Turning HN into a Nazi bar[2] is also an irreversible outcome. As is turning the polity in which it resides into a fascist state.

Scylla, Charybdis. How steer you helmsman?

________________________________

Notes:

1. See: <https://archive.is/8ceqI>

2. A question I've pondered for a while. Toy poll suggests at the least a perception issue: <https://toot.cat/@dredmorbius/112922175293010508>.

What is HN in the world in which we seem to be headed? One of the last places where one can have a relatively sane conversation.

In the world we're headed into, truth is gone. Making an honest judgment based on your best evaluation of the evidence available to you is gone. You will parrot the current insanity that some authoritarian demands, or suffer the consequences. In that world, we really need HN, to keep our sanity, and to avoid the complete destruction of our moral character.

And if you really think that's the world we're headed to, do you think converting HN into all-anti-Trump-all-the-time is really going to be the difference between ending up there and not ending up there?

Just noting: I'm giving this some thought, it's a good question.
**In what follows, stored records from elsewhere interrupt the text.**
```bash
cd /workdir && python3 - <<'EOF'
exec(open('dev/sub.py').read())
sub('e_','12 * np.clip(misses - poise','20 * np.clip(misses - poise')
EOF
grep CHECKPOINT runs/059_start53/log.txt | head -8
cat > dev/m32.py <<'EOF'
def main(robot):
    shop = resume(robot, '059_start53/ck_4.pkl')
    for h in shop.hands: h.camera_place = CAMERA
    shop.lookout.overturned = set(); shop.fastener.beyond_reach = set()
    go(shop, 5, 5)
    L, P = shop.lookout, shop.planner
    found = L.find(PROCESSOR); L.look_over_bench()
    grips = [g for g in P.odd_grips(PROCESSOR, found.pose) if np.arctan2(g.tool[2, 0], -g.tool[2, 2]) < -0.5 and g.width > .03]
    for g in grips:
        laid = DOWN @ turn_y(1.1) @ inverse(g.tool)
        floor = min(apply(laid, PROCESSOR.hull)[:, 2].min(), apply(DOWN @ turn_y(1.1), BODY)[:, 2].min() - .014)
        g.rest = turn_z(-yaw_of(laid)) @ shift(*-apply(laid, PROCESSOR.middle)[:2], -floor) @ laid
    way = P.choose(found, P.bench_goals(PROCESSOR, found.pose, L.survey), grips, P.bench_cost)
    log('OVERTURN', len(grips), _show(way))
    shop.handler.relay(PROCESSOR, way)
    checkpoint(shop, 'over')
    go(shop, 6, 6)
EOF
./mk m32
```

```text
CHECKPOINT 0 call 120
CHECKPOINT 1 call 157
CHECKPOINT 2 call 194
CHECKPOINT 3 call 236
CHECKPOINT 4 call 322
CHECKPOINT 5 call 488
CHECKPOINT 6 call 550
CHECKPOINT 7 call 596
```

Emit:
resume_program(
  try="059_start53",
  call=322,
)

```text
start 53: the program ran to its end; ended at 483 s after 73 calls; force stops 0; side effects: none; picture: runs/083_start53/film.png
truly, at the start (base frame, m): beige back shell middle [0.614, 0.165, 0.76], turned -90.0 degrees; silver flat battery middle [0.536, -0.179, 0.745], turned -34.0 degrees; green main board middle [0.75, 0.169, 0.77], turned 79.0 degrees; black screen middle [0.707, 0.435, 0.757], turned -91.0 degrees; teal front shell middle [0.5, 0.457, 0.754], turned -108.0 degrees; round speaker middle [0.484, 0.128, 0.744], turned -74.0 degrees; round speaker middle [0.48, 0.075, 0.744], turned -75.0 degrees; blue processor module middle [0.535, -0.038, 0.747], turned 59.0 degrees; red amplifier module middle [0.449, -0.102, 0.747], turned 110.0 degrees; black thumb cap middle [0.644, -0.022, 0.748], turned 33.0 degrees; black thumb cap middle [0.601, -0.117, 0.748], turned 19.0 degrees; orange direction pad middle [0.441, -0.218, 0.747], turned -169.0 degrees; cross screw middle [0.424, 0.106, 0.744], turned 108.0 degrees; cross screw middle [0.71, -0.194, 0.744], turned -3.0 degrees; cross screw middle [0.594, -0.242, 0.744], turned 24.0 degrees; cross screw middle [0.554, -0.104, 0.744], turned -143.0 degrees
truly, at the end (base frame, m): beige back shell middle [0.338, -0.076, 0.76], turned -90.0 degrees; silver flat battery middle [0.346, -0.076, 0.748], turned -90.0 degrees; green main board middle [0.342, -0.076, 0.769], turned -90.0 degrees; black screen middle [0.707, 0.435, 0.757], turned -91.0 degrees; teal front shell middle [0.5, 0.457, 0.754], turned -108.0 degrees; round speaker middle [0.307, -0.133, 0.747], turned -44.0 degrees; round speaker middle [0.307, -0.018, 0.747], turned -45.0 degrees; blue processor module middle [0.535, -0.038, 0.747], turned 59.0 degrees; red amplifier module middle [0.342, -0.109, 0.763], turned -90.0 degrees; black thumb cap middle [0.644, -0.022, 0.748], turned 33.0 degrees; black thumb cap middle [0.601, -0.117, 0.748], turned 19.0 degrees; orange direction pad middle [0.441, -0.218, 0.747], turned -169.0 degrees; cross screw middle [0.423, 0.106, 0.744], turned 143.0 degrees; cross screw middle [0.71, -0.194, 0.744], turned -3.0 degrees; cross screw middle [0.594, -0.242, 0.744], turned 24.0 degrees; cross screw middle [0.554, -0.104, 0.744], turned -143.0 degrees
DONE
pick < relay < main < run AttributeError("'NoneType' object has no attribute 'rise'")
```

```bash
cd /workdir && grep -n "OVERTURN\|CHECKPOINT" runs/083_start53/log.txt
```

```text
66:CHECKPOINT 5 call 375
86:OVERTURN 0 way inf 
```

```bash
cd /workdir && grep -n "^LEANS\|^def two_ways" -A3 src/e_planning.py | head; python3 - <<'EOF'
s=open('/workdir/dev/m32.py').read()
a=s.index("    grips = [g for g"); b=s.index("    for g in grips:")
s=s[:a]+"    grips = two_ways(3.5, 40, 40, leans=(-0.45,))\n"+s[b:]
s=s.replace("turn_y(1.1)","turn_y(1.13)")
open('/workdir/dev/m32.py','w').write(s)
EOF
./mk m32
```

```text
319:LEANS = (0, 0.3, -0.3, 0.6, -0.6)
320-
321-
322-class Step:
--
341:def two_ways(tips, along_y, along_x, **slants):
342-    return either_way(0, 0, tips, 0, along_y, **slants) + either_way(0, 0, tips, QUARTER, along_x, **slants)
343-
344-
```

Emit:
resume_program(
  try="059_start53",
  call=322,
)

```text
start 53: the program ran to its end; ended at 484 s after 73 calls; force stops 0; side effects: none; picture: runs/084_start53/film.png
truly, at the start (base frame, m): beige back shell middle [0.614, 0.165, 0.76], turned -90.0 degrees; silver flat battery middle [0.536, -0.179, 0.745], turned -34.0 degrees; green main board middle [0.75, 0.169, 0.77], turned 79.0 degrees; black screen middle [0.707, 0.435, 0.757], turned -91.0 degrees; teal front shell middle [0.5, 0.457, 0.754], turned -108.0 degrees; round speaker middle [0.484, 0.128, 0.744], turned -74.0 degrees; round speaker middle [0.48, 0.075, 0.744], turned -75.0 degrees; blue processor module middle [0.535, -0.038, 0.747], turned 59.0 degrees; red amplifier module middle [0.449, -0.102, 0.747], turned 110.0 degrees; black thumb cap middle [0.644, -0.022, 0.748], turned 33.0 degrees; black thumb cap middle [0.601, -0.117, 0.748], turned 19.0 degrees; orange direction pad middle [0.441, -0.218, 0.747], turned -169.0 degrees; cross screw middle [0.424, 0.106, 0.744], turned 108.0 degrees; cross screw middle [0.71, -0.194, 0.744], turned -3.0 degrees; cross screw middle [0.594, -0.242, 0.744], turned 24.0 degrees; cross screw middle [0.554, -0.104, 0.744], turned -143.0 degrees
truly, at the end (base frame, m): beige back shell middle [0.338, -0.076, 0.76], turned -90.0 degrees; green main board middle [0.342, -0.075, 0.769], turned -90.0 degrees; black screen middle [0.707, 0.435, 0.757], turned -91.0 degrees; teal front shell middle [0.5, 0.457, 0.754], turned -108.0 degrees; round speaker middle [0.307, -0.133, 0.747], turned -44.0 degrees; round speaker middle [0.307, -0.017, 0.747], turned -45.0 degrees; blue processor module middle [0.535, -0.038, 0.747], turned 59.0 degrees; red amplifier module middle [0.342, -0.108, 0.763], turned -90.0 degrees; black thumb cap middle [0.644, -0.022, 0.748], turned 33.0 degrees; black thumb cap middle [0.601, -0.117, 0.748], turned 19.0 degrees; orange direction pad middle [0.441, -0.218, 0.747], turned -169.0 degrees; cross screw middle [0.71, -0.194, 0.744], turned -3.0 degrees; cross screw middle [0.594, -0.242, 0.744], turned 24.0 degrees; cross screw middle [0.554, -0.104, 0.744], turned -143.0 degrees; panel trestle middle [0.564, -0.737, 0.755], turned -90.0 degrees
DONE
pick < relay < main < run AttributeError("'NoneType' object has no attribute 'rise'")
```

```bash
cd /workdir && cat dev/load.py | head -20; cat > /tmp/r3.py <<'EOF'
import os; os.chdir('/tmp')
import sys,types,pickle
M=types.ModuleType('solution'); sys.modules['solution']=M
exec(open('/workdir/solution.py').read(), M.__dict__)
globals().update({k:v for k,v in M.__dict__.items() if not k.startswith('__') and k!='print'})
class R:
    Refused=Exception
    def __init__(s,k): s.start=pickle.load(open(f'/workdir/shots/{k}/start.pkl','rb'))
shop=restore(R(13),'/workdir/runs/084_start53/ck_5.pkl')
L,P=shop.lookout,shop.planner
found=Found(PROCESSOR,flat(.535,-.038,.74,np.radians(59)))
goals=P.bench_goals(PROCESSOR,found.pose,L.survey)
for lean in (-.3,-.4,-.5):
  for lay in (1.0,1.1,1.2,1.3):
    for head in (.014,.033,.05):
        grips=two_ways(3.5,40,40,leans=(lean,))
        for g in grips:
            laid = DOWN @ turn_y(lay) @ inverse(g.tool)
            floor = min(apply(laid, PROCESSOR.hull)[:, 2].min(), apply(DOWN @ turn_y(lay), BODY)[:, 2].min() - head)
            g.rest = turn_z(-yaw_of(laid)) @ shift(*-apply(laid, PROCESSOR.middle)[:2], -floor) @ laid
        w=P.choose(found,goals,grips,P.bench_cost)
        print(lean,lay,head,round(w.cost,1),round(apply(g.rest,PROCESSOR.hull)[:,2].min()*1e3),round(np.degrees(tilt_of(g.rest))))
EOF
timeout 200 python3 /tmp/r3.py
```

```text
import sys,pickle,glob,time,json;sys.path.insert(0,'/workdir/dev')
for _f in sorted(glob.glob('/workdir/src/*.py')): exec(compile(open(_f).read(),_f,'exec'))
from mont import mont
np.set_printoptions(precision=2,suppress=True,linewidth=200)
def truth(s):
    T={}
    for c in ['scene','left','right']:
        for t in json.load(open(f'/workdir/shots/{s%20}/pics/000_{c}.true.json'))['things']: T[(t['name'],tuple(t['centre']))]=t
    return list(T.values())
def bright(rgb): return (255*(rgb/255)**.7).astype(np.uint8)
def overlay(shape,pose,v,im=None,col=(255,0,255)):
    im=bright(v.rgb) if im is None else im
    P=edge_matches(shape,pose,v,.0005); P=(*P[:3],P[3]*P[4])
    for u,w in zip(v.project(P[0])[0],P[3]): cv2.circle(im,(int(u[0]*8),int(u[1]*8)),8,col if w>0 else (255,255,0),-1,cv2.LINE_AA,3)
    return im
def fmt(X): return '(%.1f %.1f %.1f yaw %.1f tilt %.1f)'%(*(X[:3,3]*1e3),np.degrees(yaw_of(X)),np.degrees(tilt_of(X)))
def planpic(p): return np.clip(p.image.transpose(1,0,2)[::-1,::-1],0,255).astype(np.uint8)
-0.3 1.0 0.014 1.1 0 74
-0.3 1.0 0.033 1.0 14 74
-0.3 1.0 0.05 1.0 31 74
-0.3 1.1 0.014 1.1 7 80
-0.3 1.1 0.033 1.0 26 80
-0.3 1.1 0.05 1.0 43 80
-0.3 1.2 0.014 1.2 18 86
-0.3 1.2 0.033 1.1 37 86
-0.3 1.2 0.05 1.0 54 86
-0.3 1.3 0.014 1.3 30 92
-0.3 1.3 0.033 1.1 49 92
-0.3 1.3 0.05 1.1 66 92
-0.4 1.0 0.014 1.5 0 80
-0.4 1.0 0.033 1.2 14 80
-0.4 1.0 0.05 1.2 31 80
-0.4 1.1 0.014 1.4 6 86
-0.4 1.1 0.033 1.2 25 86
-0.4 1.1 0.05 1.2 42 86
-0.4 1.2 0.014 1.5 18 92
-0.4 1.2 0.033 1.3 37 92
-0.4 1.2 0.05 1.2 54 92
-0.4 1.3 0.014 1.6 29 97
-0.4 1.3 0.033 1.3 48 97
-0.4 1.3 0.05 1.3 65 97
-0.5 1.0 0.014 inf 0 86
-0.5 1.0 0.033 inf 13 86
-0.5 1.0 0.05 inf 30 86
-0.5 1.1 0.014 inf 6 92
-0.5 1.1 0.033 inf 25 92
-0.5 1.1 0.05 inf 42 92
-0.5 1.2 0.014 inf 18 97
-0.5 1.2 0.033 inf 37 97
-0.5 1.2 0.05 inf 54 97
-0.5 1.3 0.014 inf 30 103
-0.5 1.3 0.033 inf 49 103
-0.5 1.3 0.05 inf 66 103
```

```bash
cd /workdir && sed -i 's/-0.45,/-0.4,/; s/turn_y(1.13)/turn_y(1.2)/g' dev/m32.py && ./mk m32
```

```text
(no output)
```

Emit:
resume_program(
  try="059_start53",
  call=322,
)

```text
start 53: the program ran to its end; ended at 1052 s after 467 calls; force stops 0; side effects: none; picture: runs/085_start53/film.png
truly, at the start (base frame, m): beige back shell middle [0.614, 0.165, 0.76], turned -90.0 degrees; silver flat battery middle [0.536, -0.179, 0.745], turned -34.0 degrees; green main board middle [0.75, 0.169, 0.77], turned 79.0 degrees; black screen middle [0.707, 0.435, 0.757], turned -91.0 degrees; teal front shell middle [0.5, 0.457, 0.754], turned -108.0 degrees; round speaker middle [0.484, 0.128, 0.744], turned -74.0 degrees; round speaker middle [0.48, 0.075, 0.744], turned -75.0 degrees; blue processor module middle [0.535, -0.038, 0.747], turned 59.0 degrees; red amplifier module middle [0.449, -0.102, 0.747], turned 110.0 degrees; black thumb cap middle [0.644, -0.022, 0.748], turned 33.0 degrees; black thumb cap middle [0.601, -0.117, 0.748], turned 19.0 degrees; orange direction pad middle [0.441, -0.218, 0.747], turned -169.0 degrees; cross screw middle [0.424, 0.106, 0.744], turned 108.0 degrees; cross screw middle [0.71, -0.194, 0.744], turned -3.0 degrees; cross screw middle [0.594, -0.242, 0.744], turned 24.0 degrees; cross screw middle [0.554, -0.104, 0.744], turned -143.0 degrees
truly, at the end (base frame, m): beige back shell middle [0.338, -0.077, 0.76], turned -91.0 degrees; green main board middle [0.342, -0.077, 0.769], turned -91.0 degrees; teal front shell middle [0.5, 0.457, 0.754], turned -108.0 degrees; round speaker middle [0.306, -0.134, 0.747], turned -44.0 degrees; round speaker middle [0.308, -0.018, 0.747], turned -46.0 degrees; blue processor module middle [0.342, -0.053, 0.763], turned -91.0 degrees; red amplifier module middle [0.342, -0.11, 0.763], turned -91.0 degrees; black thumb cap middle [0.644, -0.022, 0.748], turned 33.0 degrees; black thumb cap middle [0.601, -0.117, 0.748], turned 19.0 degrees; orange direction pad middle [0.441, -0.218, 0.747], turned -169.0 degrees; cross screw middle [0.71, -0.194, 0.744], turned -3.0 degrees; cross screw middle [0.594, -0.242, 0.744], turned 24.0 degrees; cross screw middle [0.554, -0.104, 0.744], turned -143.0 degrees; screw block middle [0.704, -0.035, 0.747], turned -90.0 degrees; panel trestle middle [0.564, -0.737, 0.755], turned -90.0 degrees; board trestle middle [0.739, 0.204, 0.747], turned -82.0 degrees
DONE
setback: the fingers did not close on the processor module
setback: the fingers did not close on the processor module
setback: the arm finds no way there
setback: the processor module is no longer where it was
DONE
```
Though for the most part, the short answer is that HN would be either irrelevant, irredeemably corrupted itself, and/or a tool for the abusive power of that world.

Which is to say that fighting against that outcome is paramount.

The evil that is to be fought is far more than just one person. But by fighting that orientation (it's not an ideology, it's simple power-lust) is essential.

HN has had its critics going back to its origins. I'm tending to think jwz was right.

I've heard from others who were themselves prominent on HN that they're finding the site no longer tolerable, and I ask myself whether or not it is at least weekly, if not more often. And as much as I've admired much of what dang does here, there's some which makes my hair stand up. Including what he has, and has not, said in this thread.

(This is only a partial answer, and I hope to give it more consideration and justice soon.)

Is the flagging of articles an absolute number? How does the article get 100+ upvotes but still flagged? Does it mean it early hit the flag threshold to get flagged and later got the votes, or that the flags continue to outweigh the upvotes?
I'm happy to answer but I don't think I quite understand your question!
I was curious if the 'flagged' note that is added to articles is triggered based on a ratio of "flag"/upvotes or if it is a flat number.

To clarify an example of what I mean:

For example, if the maximum flag ratio: is 0.5, and if an article has 10 flags / 19 upvotes, then the ratio of 10/19 is > 0.5 and the flag gets triggered.

Or maybe it's just a flat number, such that any article with >20 flags is flagged.

I'm sure it's more complicated than either example, but was just curious if you could share the approximate way the 'flagged' note is added to articles?

Ah ok. It's definitely not a flat number—it depends on both flags and upvotes.

As you say, it's more complicated than a simple ratio, but I guess you could call it ratio-like :)

Thank you for the reply.
Yep, all the times presidents of countries make scam coins for their citizens. Amongst other current events. This shit isn't normal.
I don't think I said it was normal.
Hey, at least we got to see what NetBSD looked like on a JavaStation before the collapse. I'm sure voting-age US citizens will really appreciate the tech caucus' focus on the real issues facing a rapidly modernizing society.

"bongodongobob, why is the president's decentralized technology defrauding American citizens?"

"Dunno, haven't you ever wondered why FastDOOM is fast though?"

I argue that is most crypto stories period. Good to know that politics is the line people die on though when the predient does it and then we just have to ignore it.
It really depends on the specific story. I agree that most of those threads are as you describe.